The Scriptures contend that God declares himself in what he does. Thus we can speak of God only in attentive acknowledgement of the way he demonstrates his nature (in his acts and his commandments).
Vriezen has noted that ‘God can only be denoted as the Real One according to the functional character of His Being, not in His Being itself.’ If Abba is correct that the basic idea behind the name in the context of Exodus 3 and 4 is ‘presence’ (rather than metaphysics) revealed in what Delitzsch calls ‘the active manifestation of existence’, then God is present in history revealing himself (his character) to humanity through his actions. Is this not why the Bible is more concerned with speaking of the ‘name’ rather than the ‘concept’ or ‘idea’ of God! This personal God will not be confused or subsumed with an idea, Hegelian or otherwise. This does not mean that we are not given to know God as he is in himself, only that we must neither divorce nor confuse ontology and soteriology.

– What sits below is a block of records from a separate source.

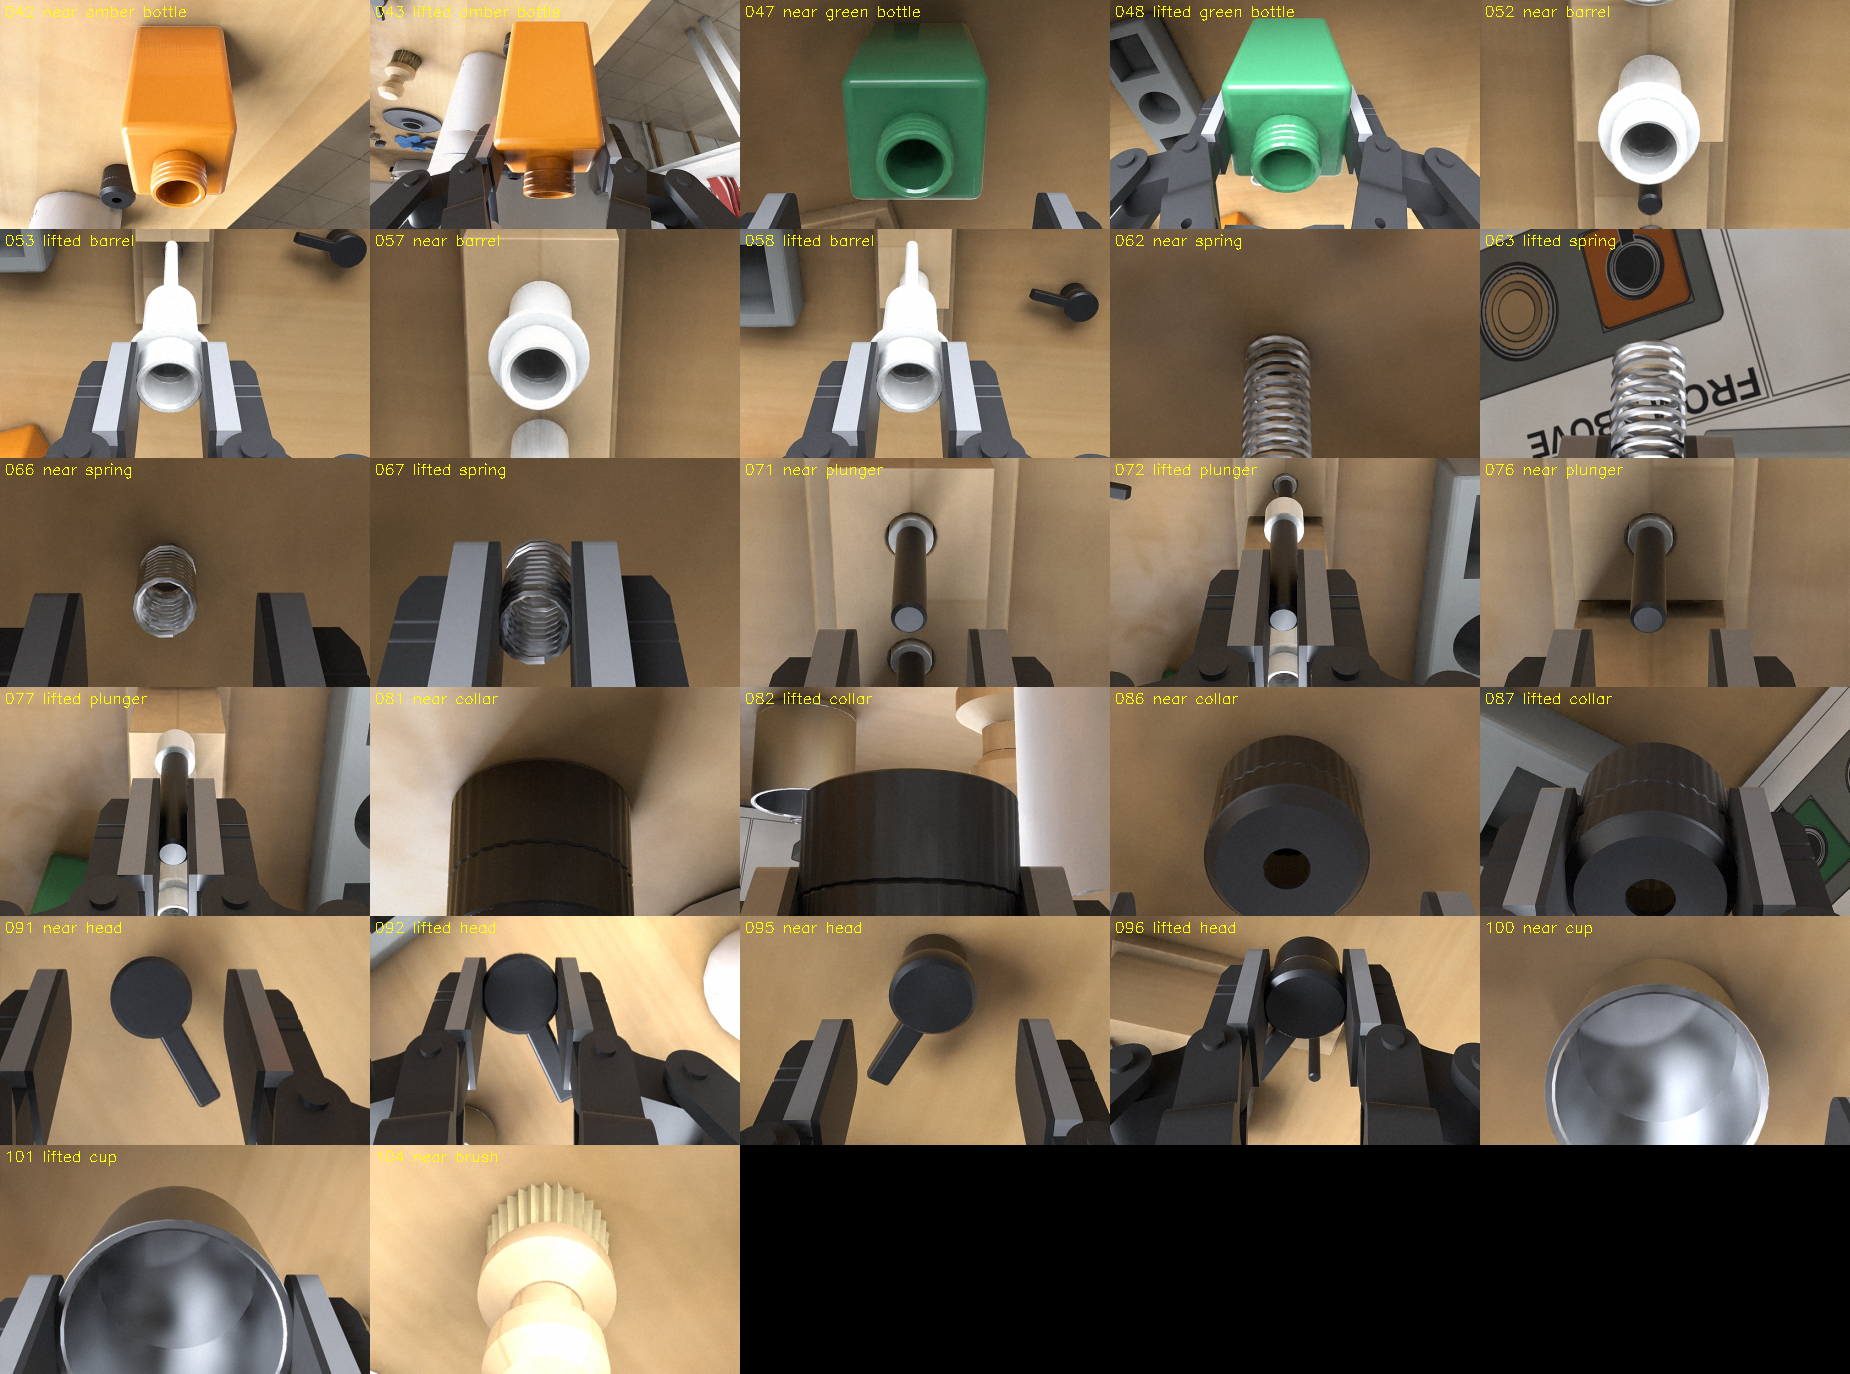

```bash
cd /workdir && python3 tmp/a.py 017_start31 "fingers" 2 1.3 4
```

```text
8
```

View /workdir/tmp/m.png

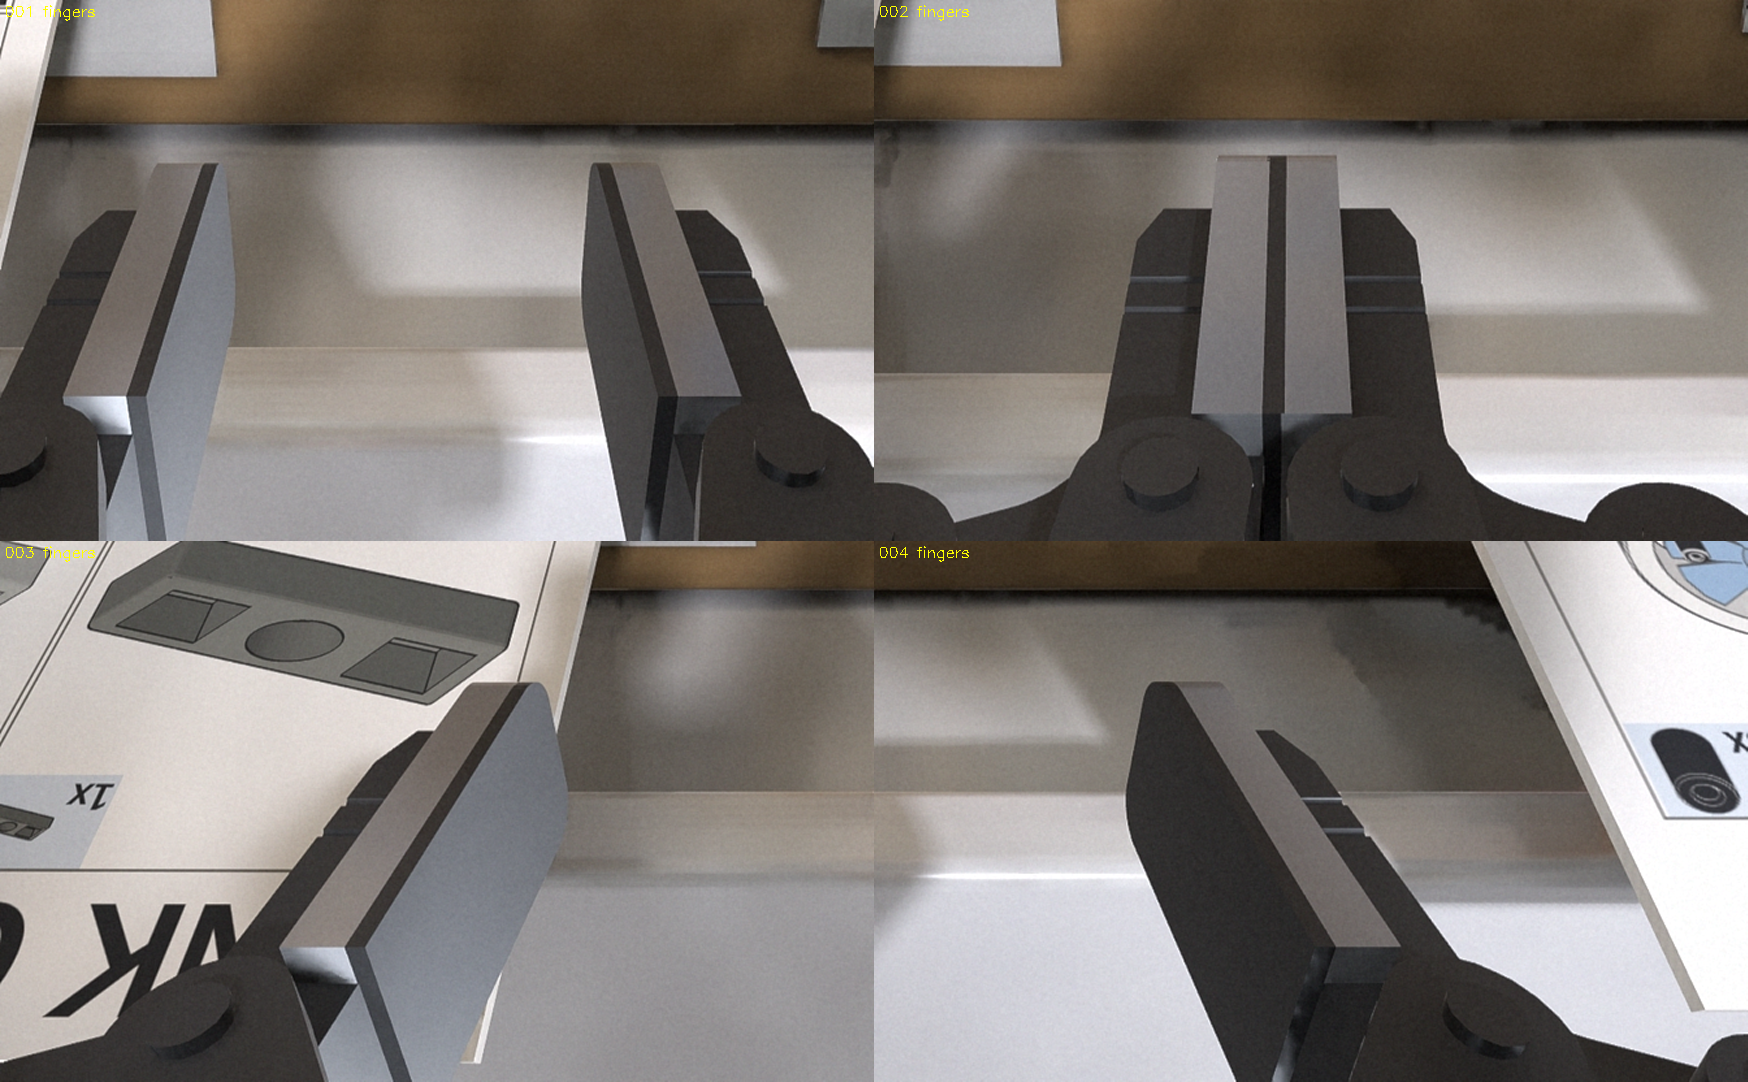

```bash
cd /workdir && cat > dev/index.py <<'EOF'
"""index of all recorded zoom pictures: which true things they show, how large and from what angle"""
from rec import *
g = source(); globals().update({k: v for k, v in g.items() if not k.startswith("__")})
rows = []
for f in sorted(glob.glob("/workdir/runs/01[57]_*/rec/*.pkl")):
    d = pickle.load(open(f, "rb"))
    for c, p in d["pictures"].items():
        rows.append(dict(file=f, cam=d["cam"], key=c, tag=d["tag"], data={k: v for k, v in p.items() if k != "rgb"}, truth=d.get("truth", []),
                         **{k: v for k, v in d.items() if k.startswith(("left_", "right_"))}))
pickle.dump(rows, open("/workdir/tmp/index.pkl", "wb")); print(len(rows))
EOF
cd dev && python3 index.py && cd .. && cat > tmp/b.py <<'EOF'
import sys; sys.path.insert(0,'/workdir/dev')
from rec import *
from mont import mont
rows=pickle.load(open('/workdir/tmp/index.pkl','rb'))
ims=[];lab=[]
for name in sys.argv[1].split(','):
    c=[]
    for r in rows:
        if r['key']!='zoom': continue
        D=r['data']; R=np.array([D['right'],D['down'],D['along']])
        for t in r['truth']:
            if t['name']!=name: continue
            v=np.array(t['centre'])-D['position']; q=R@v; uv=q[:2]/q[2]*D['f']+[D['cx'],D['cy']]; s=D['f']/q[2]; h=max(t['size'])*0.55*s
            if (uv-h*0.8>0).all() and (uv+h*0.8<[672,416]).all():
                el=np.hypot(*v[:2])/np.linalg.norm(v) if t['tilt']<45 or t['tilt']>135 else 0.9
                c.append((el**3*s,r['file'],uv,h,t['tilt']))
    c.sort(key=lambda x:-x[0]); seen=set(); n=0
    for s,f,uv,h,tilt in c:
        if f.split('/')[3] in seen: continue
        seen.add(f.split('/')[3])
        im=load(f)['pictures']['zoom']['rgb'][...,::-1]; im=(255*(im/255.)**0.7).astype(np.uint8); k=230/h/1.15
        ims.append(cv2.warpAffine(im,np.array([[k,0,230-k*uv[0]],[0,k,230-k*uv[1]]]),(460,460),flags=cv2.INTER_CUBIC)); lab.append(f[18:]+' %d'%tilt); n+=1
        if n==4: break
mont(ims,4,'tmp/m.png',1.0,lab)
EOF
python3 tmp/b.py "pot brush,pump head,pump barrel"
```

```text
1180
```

God’s name identifies his nature, so that a request for his ‘name’ is equivalent to asking about his character (Exo 3:13; Hos 12:5). As Coffin notes, ‘The [divine] name is taken as the expression of His nature and character; and His revealed name is associated with His people Israel and with His sanctuary in their midst. Their meeting with Him is more than a meeting with a tribal god, and the basis of their joy is the knowledge of Himself as revealed in His name.’ But it is more than this. Behind Moses’ request is the whole question about how Israel were to understand and define their own future. If Israel were to leave ‘secure nonexistence’ (Robert Jenson) in Egypt and speculate on the promises of their fathers’ God, then they first needed to know what sort of future this God of Abraham, Isaac and Jacob is. The answer comes in the guise of the name itself: YHWH. In 6:2-8, YHWH moves to define himself as not only the covenant making God of their father’s, but now as the one who has heard the groaning of this slave people Israel in Egypt, and who has remembered his covenant promise, and is therefore determined to redeem these slaves out from under the burdens of the Egyptians with an outstretched arm and with great acts of judgment that they might be his people, and he their God, and that they might know that YHWH is their God.
The point is that God’s action in history is not primarily with a view to revealing something about himself so much as it is to reveal himself. In this God’s freedom is such that he becomes something that he has never been that his people might know him and become something in him that they could not become apart from his becoming human for our sakes. This revelation of God as being for us in covenant love and faithfulness means that he can be trusted.
It seems to me that attempts to understand the divine name (YHWH) have proved unsatisfactory because scholars have sought to interpret it in isolation from its context. When we do consider the Exodus 3 narrative in its context we discover that the revelation given to Moses at the burning bush was not the revelation of a new and hitherto unknown name, as some have argued, so much as it is the disclosure of the real significance of a name long known. The giving of the name ‘Yahweh’ was the framework of revelation in the religious foundation of Moses and pointed back implicitly to this historical confrontation of God and humanity and all that resulted there-from. What matters is God’s continued, active presence and relationship, and not some abstract existential concept of being.